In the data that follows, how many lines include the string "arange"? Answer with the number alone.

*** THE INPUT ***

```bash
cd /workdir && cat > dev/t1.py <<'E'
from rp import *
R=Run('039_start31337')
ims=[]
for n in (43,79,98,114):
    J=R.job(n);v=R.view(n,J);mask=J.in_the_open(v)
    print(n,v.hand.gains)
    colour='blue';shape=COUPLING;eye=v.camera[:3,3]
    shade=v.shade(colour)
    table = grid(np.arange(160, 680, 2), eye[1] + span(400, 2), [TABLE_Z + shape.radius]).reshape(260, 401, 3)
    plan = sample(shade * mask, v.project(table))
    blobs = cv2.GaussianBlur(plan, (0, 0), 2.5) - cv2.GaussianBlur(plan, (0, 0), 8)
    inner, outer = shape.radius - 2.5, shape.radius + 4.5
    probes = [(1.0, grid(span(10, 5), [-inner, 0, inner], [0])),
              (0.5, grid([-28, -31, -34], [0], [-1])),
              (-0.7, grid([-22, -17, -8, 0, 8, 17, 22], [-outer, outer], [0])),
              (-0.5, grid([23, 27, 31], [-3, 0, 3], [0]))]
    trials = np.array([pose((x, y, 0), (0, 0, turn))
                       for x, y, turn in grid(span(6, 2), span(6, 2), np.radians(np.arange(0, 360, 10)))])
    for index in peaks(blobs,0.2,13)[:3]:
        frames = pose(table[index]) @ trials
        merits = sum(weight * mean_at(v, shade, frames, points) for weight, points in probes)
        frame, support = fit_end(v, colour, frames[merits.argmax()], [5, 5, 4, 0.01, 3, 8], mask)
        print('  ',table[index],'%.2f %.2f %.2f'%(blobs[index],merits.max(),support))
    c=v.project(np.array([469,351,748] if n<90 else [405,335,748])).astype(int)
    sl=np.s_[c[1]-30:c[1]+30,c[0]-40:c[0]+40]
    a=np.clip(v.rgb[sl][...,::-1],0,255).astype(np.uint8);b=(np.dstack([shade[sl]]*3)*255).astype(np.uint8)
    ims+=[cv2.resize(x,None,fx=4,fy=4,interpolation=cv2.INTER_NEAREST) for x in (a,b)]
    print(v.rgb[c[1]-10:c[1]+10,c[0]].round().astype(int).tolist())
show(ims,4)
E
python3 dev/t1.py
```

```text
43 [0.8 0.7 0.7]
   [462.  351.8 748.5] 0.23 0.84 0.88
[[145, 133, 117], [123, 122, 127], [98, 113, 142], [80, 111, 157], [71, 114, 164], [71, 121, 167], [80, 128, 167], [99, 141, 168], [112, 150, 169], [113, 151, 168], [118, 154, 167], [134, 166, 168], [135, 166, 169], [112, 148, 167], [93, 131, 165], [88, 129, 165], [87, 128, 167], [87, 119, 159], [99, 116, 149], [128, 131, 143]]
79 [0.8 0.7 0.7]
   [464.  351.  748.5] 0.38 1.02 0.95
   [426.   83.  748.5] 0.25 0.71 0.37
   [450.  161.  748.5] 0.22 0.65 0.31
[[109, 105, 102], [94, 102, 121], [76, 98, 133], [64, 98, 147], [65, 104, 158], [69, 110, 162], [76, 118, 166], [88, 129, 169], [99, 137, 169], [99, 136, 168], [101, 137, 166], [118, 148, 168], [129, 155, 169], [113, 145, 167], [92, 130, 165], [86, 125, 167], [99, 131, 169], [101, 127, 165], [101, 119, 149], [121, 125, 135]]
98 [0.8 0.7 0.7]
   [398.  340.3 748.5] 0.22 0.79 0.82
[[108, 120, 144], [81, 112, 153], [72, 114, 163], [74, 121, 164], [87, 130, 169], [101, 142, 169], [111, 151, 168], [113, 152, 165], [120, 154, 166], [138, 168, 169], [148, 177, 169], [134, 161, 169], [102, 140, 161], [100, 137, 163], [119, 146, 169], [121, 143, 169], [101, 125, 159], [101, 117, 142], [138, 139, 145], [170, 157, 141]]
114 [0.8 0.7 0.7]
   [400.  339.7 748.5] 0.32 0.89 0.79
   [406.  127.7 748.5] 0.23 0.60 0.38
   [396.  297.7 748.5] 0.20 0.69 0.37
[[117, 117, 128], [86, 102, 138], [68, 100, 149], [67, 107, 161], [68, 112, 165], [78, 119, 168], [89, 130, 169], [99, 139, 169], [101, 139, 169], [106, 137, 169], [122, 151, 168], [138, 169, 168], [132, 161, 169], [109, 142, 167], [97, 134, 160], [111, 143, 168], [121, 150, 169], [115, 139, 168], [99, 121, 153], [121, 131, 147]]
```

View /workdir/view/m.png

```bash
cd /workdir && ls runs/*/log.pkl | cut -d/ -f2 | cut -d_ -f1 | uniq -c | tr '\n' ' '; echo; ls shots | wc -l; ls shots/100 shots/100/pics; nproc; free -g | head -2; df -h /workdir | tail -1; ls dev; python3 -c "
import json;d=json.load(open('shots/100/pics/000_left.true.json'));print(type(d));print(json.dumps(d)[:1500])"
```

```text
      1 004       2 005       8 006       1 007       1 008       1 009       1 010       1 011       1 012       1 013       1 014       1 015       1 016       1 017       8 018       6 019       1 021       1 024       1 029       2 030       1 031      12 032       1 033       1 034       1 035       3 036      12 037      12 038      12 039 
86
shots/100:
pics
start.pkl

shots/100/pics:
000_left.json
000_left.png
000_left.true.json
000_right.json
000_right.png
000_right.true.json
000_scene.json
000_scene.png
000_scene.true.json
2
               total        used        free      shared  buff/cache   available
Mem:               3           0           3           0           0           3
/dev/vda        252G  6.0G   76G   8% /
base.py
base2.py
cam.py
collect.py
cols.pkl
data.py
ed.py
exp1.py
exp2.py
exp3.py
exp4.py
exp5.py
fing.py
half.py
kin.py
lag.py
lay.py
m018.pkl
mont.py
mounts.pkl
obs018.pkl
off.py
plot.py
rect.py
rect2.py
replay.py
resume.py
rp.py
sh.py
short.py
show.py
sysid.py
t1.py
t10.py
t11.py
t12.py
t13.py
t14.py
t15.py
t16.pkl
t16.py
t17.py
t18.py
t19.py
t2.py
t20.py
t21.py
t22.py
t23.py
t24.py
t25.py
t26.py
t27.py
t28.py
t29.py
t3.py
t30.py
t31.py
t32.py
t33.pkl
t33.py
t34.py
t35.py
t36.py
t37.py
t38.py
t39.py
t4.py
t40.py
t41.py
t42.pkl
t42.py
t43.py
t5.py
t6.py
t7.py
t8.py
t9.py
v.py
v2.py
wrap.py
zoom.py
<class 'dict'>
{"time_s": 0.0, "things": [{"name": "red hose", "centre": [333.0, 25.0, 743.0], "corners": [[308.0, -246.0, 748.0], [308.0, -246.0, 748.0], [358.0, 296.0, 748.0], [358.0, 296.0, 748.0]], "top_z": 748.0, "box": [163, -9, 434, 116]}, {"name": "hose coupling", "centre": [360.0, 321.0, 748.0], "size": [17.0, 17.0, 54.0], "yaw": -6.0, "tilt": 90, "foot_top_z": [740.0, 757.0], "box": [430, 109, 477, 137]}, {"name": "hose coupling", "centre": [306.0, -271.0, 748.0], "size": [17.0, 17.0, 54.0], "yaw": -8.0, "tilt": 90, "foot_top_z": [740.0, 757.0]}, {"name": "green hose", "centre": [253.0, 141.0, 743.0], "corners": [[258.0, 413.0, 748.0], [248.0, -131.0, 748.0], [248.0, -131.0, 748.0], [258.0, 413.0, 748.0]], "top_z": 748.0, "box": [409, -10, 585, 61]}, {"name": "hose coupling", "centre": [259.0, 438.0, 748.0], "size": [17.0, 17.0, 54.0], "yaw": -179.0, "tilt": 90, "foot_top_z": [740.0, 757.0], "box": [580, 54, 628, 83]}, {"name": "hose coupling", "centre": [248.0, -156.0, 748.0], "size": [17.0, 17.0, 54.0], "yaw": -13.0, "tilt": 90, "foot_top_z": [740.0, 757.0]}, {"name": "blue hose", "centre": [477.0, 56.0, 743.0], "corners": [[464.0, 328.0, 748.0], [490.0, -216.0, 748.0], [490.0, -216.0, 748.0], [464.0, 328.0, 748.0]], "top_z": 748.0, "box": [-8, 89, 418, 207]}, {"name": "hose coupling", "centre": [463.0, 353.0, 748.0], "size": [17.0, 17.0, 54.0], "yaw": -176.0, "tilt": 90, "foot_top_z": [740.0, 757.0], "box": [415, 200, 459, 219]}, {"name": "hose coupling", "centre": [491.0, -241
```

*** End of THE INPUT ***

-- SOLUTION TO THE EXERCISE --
2